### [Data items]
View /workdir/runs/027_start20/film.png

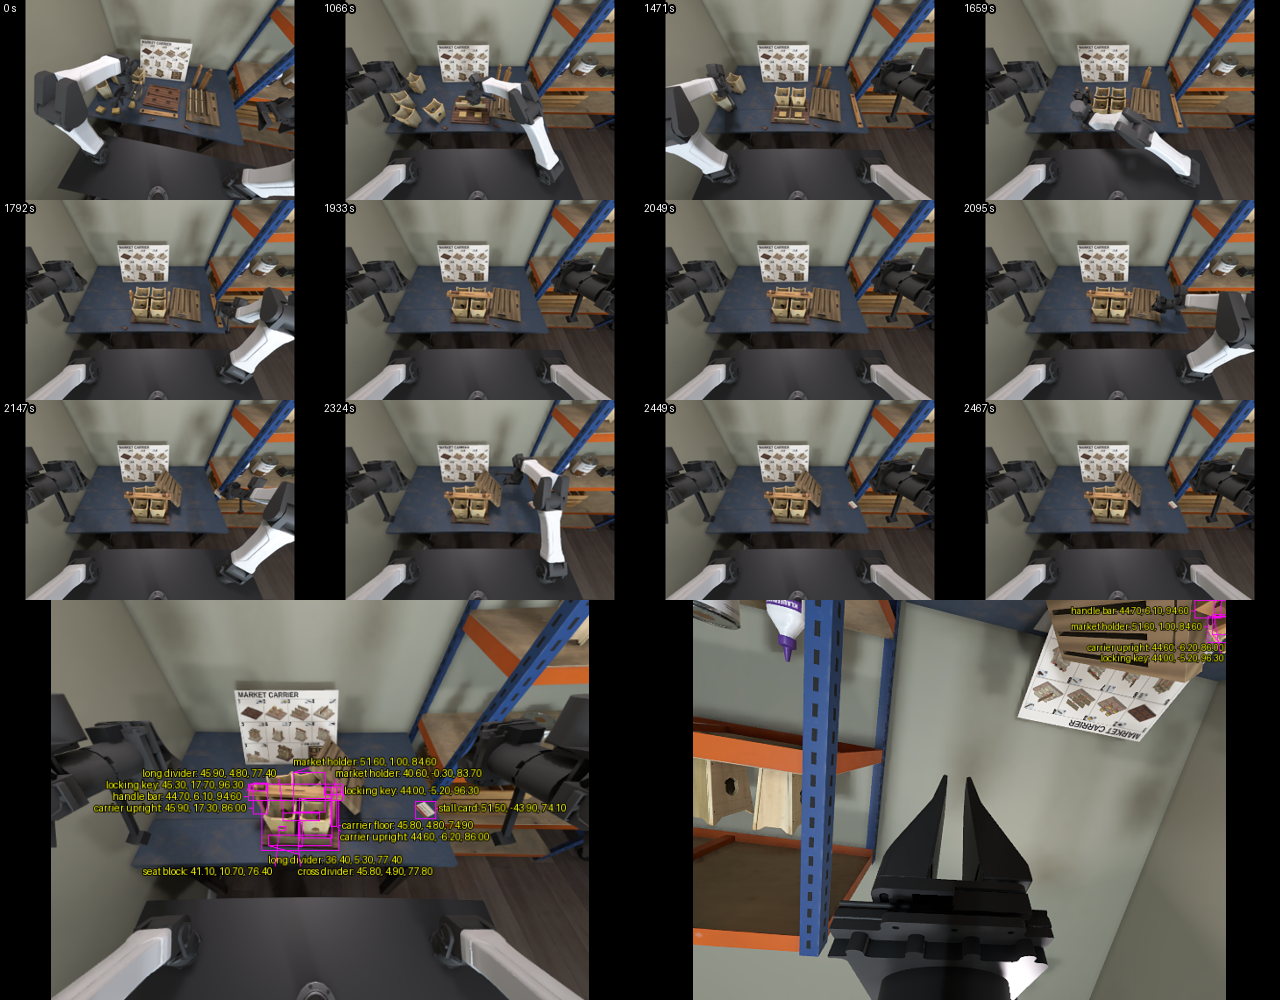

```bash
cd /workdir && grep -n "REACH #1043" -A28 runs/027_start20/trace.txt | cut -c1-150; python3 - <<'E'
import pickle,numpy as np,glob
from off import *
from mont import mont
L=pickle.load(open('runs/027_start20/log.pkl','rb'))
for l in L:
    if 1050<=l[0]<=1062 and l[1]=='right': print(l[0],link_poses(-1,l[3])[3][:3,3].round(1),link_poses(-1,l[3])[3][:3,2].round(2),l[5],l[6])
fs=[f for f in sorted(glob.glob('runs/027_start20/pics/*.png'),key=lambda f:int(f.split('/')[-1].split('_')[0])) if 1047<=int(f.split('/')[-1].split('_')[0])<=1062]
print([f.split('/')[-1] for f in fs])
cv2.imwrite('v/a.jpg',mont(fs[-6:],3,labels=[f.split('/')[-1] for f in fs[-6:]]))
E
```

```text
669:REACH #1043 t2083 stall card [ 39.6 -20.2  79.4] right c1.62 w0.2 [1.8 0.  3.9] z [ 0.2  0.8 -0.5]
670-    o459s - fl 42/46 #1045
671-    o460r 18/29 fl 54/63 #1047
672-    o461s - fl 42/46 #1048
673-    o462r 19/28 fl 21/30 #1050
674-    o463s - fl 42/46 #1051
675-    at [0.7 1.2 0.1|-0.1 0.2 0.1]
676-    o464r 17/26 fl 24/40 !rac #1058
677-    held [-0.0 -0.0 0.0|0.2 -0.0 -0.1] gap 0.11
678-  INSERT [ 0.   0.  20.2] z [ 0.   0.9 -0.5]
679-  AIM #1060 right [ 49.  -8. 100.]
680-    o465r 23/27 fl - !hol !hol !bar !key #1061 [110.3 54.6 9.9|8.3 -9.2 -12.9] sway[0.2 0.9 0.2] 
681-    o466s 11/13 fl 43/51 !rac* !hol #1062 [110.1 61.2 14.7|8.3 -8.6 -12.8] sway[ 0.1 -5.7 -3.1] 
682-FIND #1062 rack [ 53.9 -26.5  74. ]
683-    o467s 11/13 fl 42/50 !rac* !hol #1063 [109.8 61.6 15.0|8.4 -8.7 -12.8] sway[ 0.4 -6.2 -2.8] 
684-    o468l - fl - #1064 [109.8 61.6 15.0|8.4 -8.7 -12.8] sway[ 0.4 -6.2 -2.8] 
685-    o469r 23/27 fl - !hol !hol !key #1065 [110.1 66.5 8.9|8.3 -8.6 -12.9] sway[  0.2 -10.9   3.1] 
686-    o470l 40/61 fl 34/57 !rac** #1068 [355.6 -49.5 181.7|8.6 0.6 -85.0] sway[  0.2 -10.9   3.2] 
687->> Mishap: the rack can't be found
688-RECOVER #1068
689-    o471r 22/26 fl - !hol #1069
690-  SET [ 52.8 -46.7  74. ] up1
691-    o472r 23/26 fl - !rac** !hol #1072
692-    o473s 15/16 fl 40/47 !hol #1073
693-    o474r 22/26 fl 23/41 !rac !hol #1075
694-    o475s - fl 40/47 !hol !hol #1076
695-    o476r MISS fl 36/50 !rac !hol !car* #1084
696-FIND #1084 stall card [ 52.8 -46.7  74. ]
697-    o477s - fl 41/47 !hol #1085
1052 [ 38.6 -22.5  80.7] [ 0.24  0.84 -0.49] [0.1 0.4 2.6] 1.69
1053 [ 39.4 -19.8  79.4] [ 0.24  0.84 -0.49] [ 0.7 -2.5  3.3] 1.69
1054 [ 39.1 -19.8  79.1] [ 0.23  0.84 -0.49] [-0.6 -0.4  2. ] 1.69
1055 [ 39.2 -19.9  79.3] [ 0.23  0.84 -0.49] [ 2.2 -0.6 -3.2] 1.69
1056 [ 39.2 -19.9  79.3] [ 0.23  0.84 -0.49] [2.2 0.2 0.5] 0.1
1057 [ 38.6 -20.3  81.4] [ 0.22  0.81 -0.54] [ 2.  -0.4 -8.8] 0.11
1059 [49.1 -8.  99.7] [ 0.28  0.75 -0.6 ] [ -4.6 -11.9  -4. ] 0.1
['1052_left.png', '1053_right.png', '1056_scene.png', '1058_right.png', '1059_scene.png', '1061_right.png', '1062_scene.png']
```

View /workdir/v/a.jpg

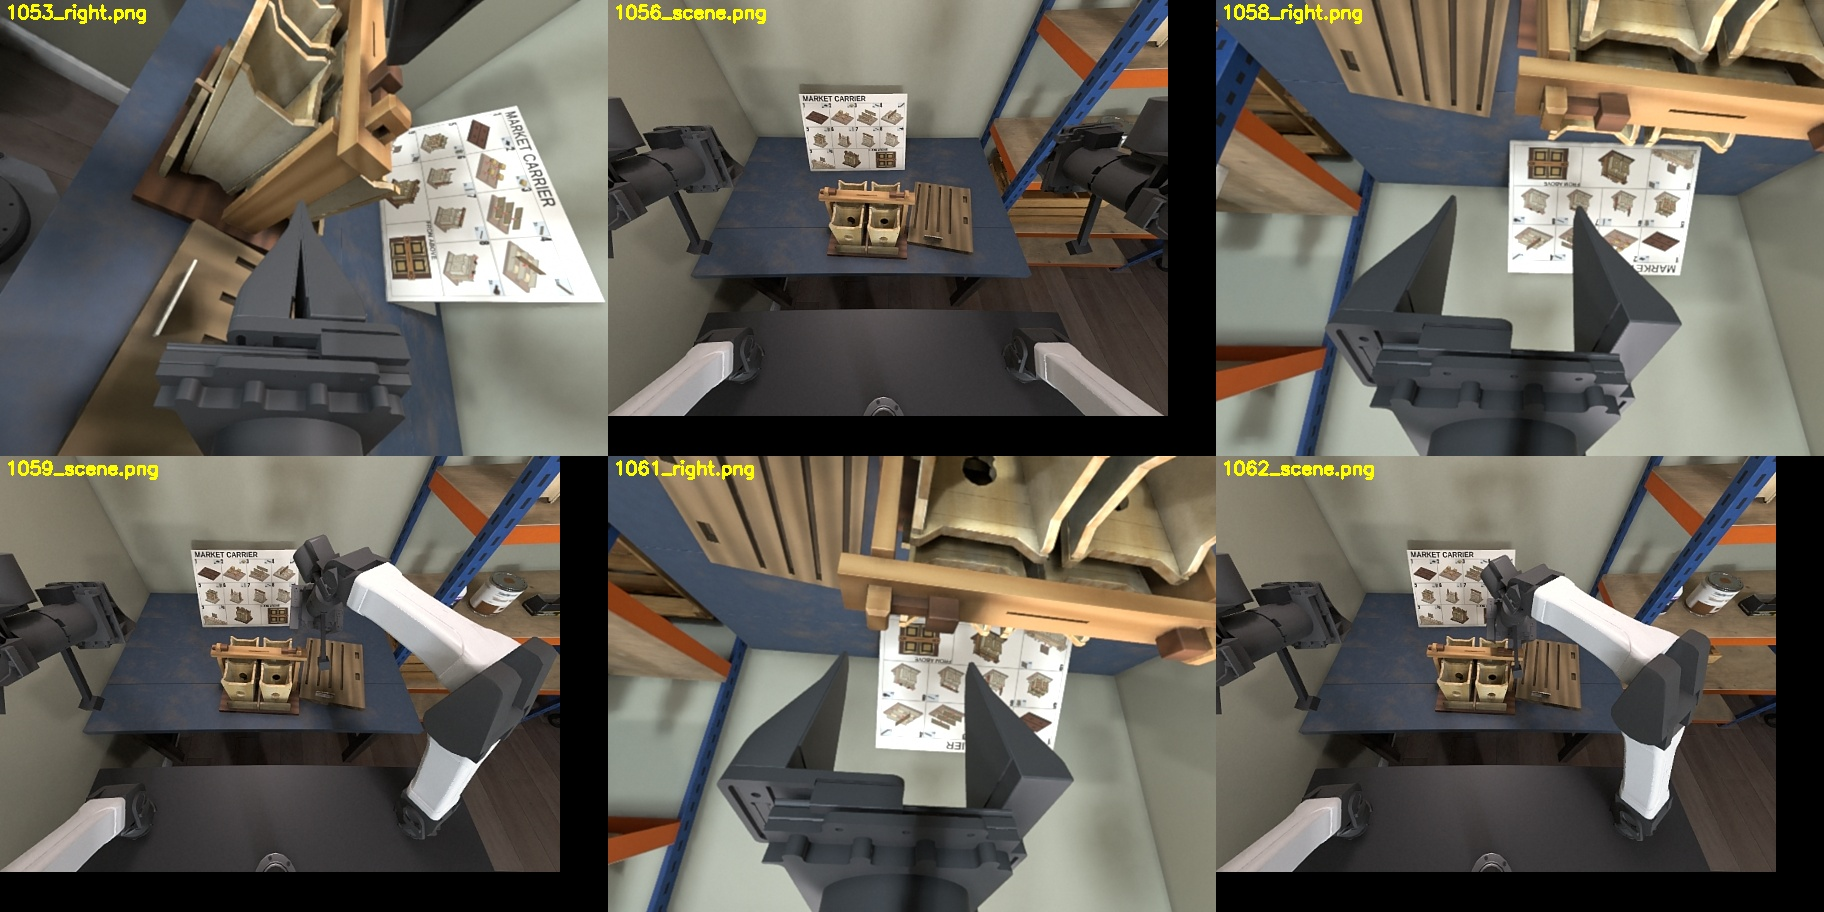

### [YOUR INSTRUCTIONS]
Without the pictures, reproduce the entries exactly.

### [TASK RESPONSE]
View /workdir/runs/027_start20/film.png


```bash
cd /workdir && grep -n "REACH #1043" -A28 runs/027_start20/trace.txt | cut -c1-150; python3 - <<'E'
import pickle,numpy as np,glob
from off import *
from mont import mont
L=pickle.load(open('runs/027_start20/log.pkl','rb'))
for l in L:
    if 1050<=l[0]<=1062 and l[1]=='right': print(l[0],link_poses(-1,l[3])[3][:3,3].round(1),link_poses(-1,l[3])[3][:3,2].round(2),l[5],l[6])
fs=[f for f in sorted(glob.glob('runs/027_start20/pics/*.png'),key=lambda f:int(f.split('/')[-1].split('_')[0])) if 1047<=int(f.split('/')[-1].split('_')[0])<=1062]
print([f.split('/')[-1] for f in fs])
cv2.imwrite('v/a.jpg',mont(fs[-6:],3,labels=[f.split('/')[-1] for f in fs[-6:]]))
E
```

```text
669:REACH #1043 t2083 stall card [ 39.6 -20.2  79.4] right c1.62 w0.2 [1.8 0.  3.9] z [ 0.2  0.8 -0.5]
670-    o459s - fl 42/46 #1045
671-    o460r 18/29 fl 54/63 #1047
672-    o461s - fl 42/46 #1048
673-    o462r 19/28 fl 21/30 #1050
674-    o463s - fl 42/46 #1051
675-    at [0.7 1.2 0.1|-0.1 0.2 0.1]
676-    o464r 17/26 fl 24/40 !rac #1058
677-    held [-0.0 -0.0 0.0|0.2 -0.0 -0.1] gap 0.11
678-  INSERT [ 0.   0.  20.2] z [ 0.   0.9 -0.5]
679-  AIM #1060 right [ 49.  -8. 100.]
680-    o465r 23/27 fl - !hol !hol !bar !key #1061 [110.3 54.6 9.9|8.3 -9.2 -12.9] sway[0.2 0.9 0.2] 
681-    o466s 11/13 fl 43/51 !rac* !hol #1062 [110.1 61.2 14.7|8.3 -8.6 -12.8] sway[ 0.1 -5.7 -3.1] 
682-FIND #1062 rack [ 53.9 -26.5  74. ]
683-    o467s 11/13 fl 42/50 !rac* !hol #1063 [109.8 61.6 15.0|8.4 -8.7 -12.8] sway[ 0.4 -6.2 -2.8] 
684-    o468l - fl - #1064 [109.8 61.6 15.0|8.4 -8.7 -12.8] sway[ 0.4 -6.2 -2.8] 
685-    o469r 23/27 fl - !hol !hol !key #1065 [110.1 66.5 8.9|8.3 -8.6 -12.9] sway[  0.2 -10.9   3.1] 
686-    o470l 40/61 fl 34/57 !rac** #1068 [355.6 -49.5 181.7|8.6 0.6 -85.0] sway[  0.2 -10.9   3.2] 
687->> Mishap: the rack can't be found
688-RECOVER #1068
689-    o471r 22/26 fl - !hol #1069
690-  SET [ 52.8 -46.7  74. ] up1
691-    o472r 23/26 fl - !rac** !hol #1072
692-    o473s 15/16 fl 40/47 !hol #1073
693-    o474r 22/26 fl 23/41 !rac !hol #1075
694-    o475s - fl 40/47 !hol !hol #1076
695-    o476r MISS fl 36/50 !rac !hol !car* #1084
696-FIND #1084 stall card [ 52.8 -46.7  74. ]
697-    o477s - fl 41/47 !hol #1085
1052 [ 38.6 -22.5  80.7] [ 0.24  0.84 -0.49] [0.1 0.4 2.6] 1.69
1053 [ 39.4 -19.8  79.4] [ 0.24  0.84 -0.49] [ 0.7 -2.5  3.3] 1.69
1054 [ 39.1 -19.8  79.1] [ 0.23  0.84 -0.49] [-0.6 -0.4  2. ] 1.69
1055 [ 39.2 -19.9  79.3] [ 0.23  0.84 -0.49] [ 2.2 -0.6 -3.2] 1.69
1056 [ 39.2 -19.9  79.3] [ 0.23  0.84 -0.49] [2.2 0.2 0.5] 0.1
1057 [ 38.6 -20.3  81.4] [ 0.22  0.81 -0.54] [ 2.  -0.4 -8.8] 0.11
1059 [49.1 -8.  99.7] [ 0.28  0.75 -0.6 ] [ -4.6 -11.9  -4. ] 0.1
['1052_left.png', '1053_right.png', '1056_scene.png', '1058_right.png', '1059_scene.png', '1061_right.png', '1062_scene.png']
```

View /workdir/v/a.jpg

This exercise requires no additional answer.